For a challenge, open the solution in the FinalSolution-folder and go to Assignment #4 where you will increase performance by re-implementing serialization, scaling, re-implementing storage etc.
http://azure.microsoft.com/en-us/documentation/articles/websites-dotnet-webjobs-sdk-service-bus/
http://www.troyhunt.com/2015/01/azure-webjobs-are-awesome-and-you.html
http://channel9.msdn.com/Tags/azurefridaywebjobs
https://github.com/Azure/azure-webjobs-sdk-samples/tree/master/BasicSamples
http://www.kcode.me/post/azure-service-bus-brokeredmessage-serialization
http://www.ni.com/white-paper/3023/en/
https://aws.amazon.com/blogs/aws/sqs_super_queue/
https://msdn.microsoft.com/en-us/library/azure/hh528527.aspx
The code in this assignment have been created to be consise and light by purpose, and is intended to be educational rather than production-ready.
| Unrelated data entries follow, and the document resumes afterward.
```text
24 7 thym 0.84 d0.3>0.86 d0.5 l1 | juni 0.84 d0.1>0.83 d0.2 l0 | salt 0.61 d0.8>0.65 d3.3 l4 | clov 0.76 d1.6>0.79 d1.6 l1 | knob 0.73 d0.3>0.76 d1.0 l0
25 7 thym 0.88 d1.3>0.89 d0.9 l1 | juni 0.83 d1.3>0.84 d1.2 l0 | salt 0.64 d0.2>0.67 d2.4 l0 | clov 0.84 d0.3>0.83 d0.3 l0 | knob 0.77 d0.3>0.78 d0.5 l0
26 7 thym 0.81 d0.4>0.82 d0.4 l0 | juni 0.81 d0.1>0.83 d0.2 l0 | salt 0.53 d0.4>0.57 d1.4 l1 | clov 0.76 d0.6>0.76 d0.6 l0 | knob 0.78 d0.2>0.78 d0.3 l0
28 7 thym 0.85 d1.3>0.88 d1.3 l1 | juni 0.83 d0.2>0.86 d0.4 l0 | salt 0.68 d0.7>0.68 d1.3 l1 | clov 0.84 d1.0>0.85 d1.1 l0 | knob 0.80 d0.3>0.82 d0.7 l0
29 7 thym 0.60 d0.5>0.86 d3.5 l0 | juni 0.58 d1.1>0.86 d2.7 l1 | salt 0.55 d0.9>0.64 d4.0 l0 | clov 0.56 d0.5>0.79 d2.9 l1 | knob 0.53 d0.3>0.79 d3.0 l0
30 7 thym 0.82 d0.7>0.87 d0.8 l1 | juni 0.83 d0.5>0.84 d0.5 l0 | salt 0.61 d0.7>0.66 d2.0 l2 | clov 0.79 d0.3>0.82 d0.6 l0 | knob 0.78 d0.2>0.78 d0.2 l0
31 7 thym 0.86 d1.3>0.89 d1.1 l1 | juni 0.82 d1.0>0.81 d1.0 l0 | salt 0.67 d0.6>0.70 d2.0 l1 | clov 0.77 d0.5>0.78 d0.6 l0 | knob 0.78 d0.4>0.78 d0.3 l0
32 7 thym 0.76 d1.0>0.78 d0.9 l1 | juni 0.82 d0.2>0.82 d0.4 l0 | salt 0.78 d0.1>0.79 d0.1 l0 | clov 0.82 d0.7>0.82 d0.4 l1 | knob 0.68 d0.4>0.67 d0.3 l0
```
There are minimal efforts to be resilient and error handling is minimal.
2-4 hours
Contact us:
You work as an independent consultant and have been contracted by Contoso Inc. to help them implement their new e-commerce website.
Their old website didn't handle high-volume traffic and they lost business over popular holidays when orders coming in were dropped because their website couldn't handle the load. Therefore it is a critical requirement that the new solution will take care of every single order that comes in, especially during peak traffic.
They have staff to handle orders coming in manually should the website go down, but the orders must not be lost once they have been entered!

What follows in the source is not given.